There was a special relationship with Beethoven, as the aging Count married Beethoven's muse and lover Countess Josephine Brunsvik de Korompa in 1799 . Even after his marriage, Beethoven had free access to the Palais Deym, where he premiered a number of compositions. Beethoven composed pieces for a music box for Deym.

From the marriage of Joseph von Deym to Josephine Brusvik there were four children. On January 27, 1804, Joseph von Deym died in Prague of pneumonia .

The wax sculptures of Joseph von Deyms

Joseph von Deym and Leonhard Posch: portrait bust of Ferdinand IV., 1793

In the 18th century, the highly valued art of embossing, which was already common in antiquity, reached its peak. In the 19th and even more so in the 20th century it was displaced into panoptics and only retained a recognized status in the special form of medical moulage until the 1950s. According to the sources, Joseph von Deym can be assigned several life-size large sculptures as independent works, among which the lost equestrian sculpture of Emperor Franz II as well as the wax figure of General Gideon Ernst von Laudon, which has been missing since 1962 , are to be regarded as main works. In the kuk Familien-Fideikommißbibliothek in Vienna, there are strikingly lifelike portrait busts of Ferdinand I of Naples and Emperor Leopold II , which Julius von Schlosser Joseph von Deym already attributed. Schlosser referred to the artistically excellent execution in this technique, which today (1900) was hit by the curse of aesthetics. Since Joseph von Deym was accompanied by Leonhard Posch on his trip to Naples in 1793, Leonhard Posch is a possible co-author. The portrait bust of Leopold II was extensively restored in 2002.

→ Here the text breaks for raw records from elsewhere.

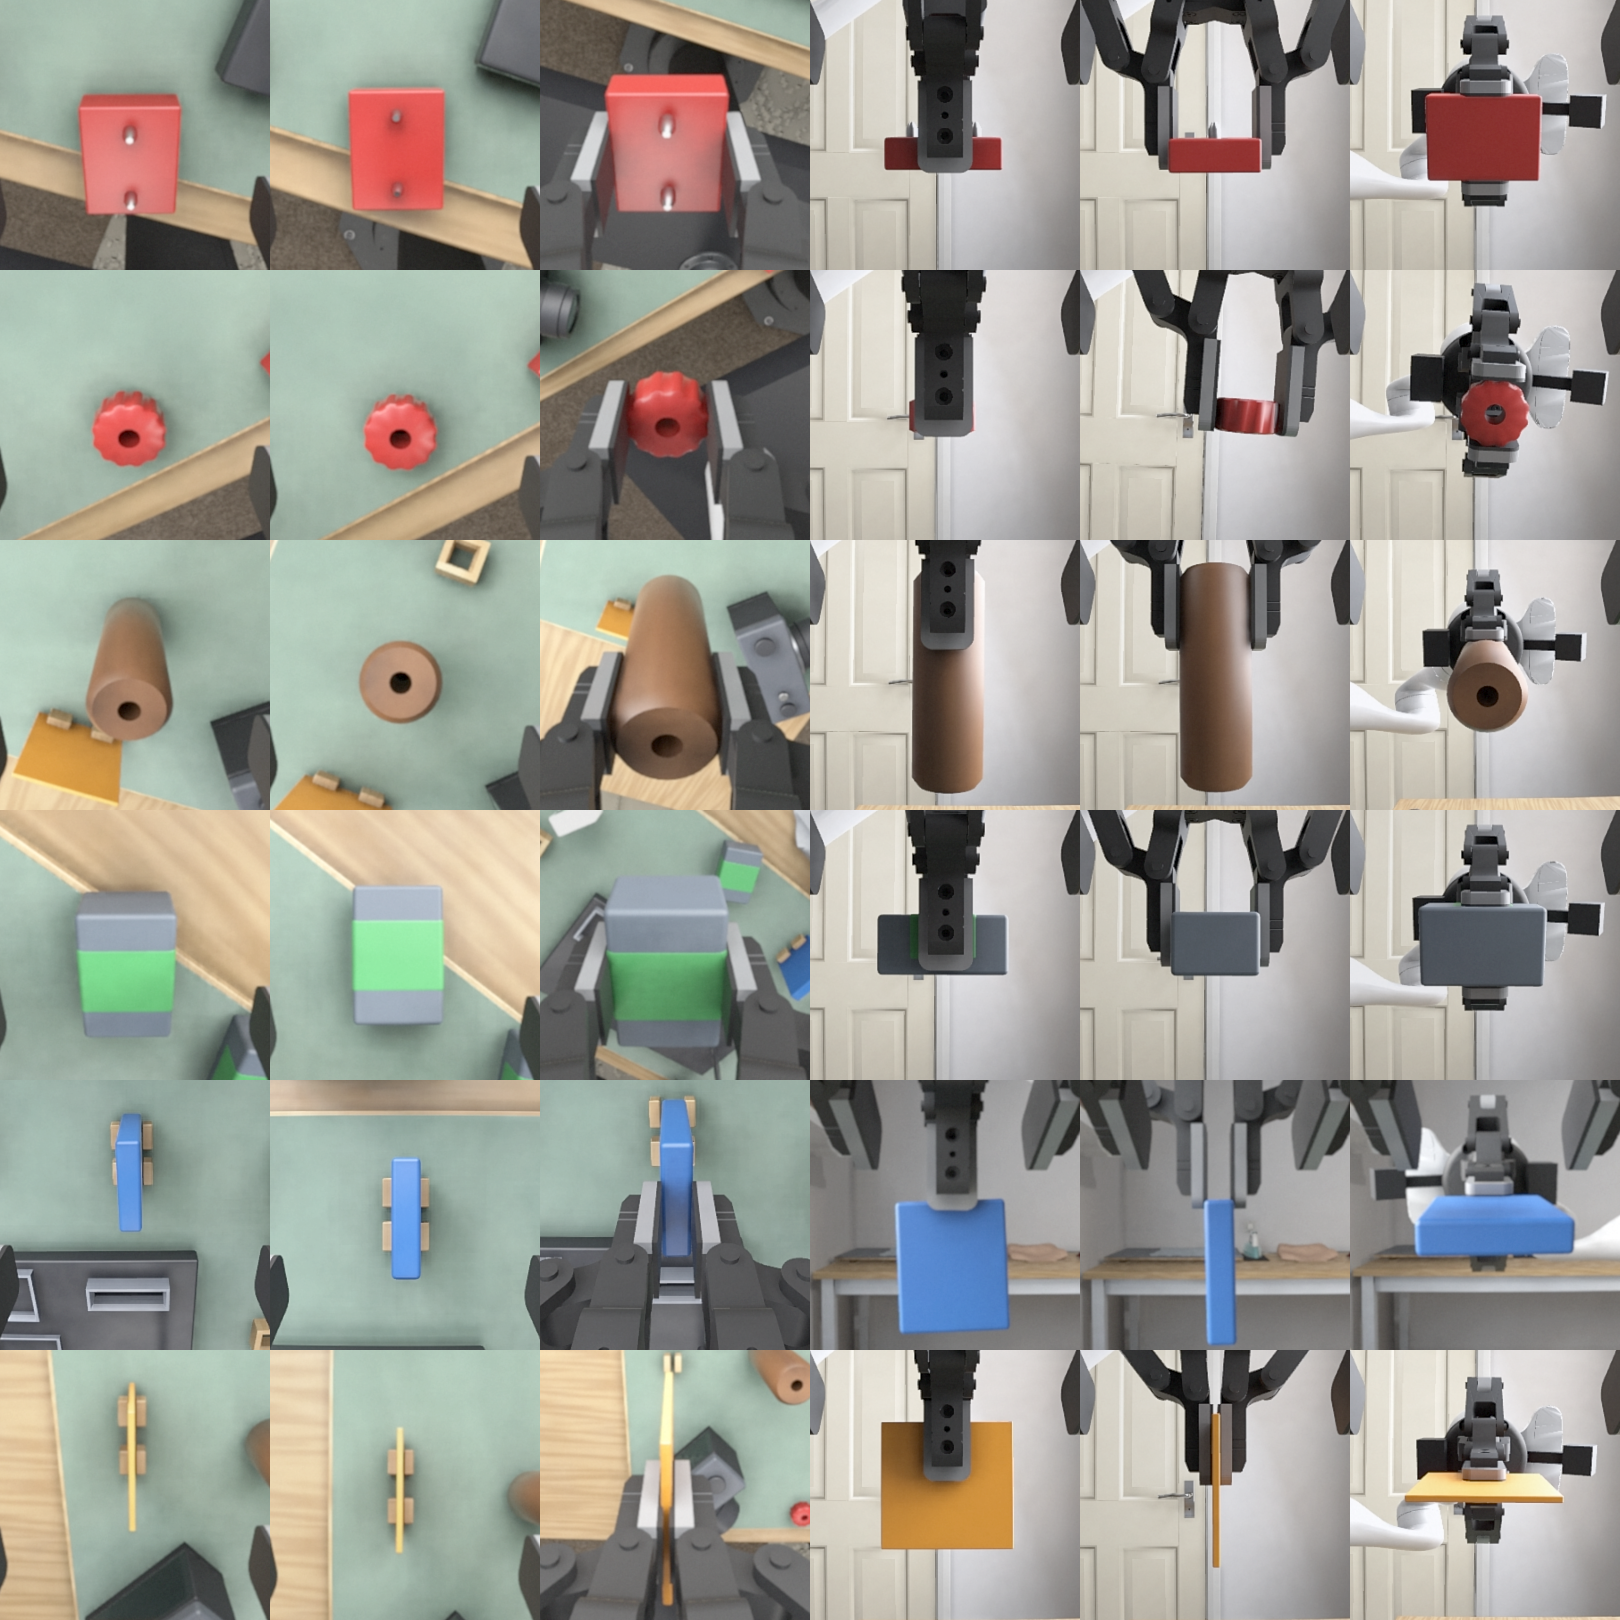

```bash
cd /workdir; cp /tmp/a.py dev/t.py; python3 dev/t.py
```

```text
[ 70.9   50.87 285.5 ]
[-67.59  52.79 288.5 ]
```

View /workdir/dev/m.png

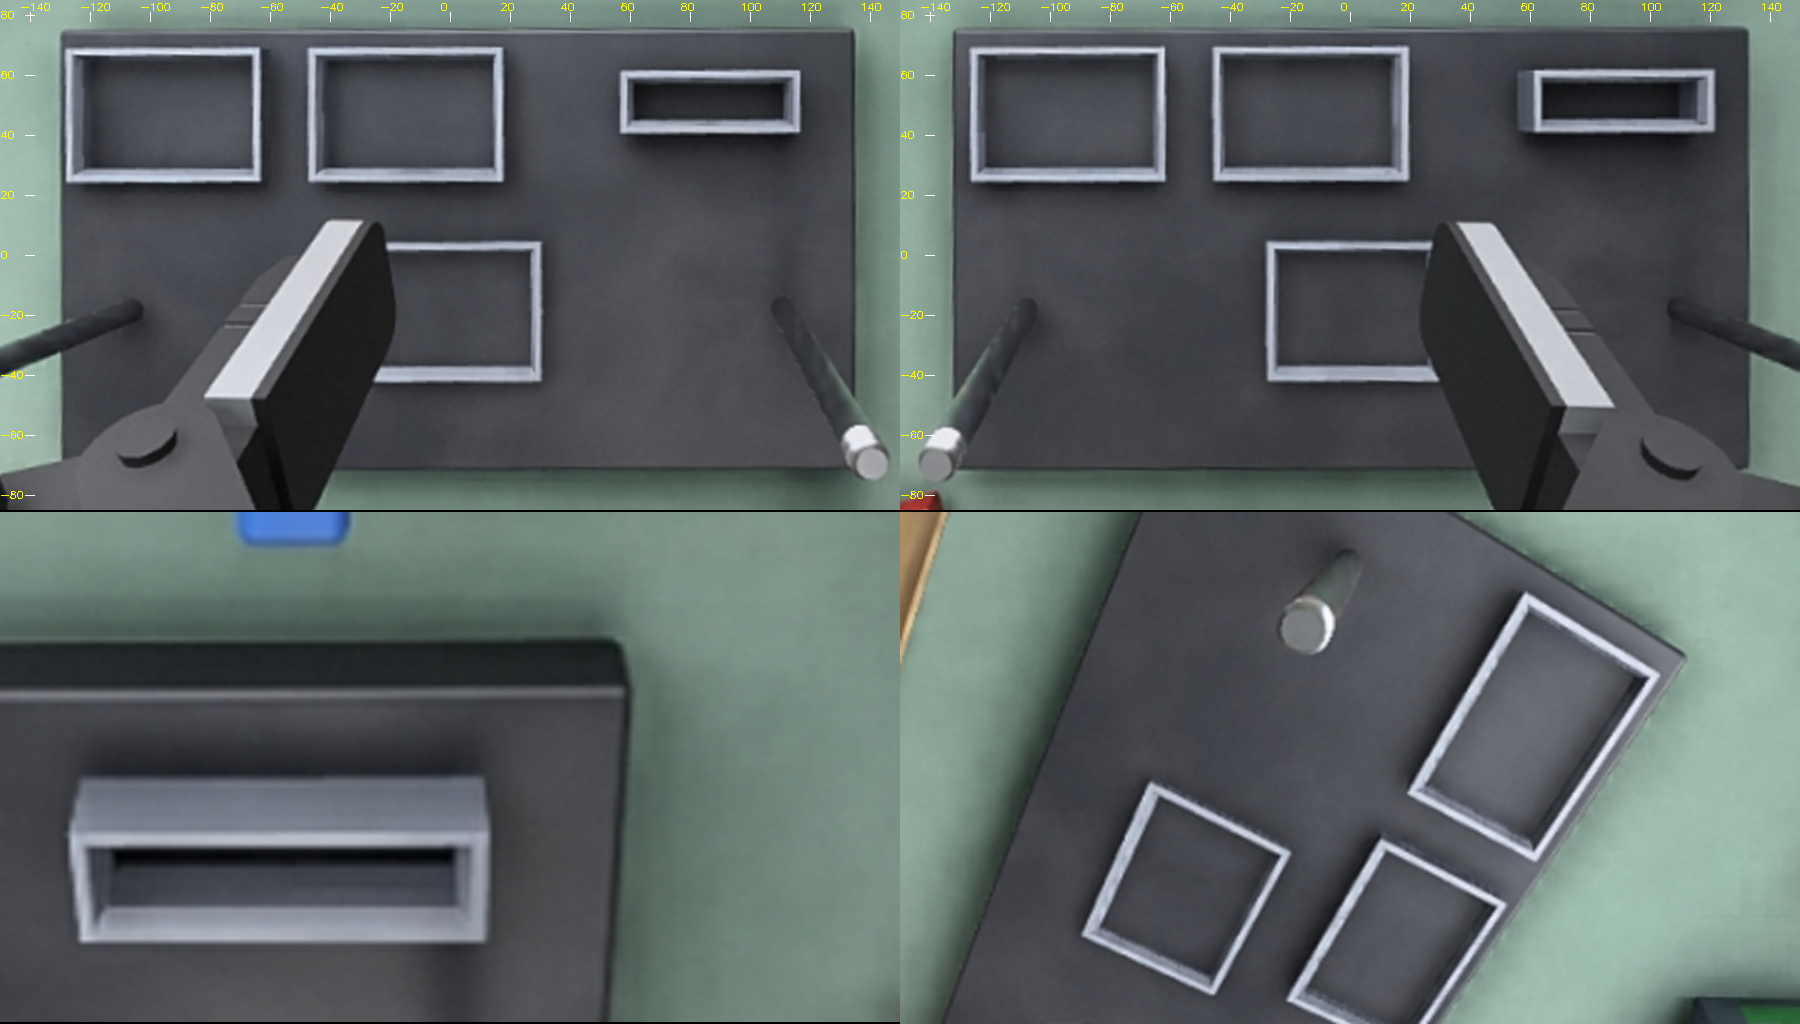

Joseph von Deym also made waxy death masks from plaster casts. The most important were the death masks of Joseph II and Wolfgang Amadeus Mozart. The whereabouts of the latter remains unclear despite decades of speculation.

literature

Web links

Individual evidence

  1. Julius von Schlosser: Dead Views: History of portrait painting in wax; an attempt / Julius von Schlosser . Edited by Thomas Medicus. Akademie Verlag, Berlin 1993, ISBN 3-05-002408-9 , p. 81
  2. Palais Deym at Planet Vienna
  3. Julius von Schlosser: Dead Views: History of portrait painting in wax; an attempt / Julius von Schlosser . Edited by Thomas Medicus. Akademie Verlag, Berlin 1993, ISBN 3-05-002408-9 , p. 95
  4. Julius von Schlosser: Dead Views: History of portrait painting in wax; an attempt / Julius von Schlosser . Edited by Thomas Medicus. Akademie Verlag, Berlin 1993, ISBN 3-05-002408-9 , p. 80 f.
  5. bildarchivaustria.at
  6. Hans Bankl, Johann Szilvássy: Stories of Mozart's death mask . In: The relics of Mozart: skull and death mask . facultas.wuv, Maudrich, 1992, p. 79 ff.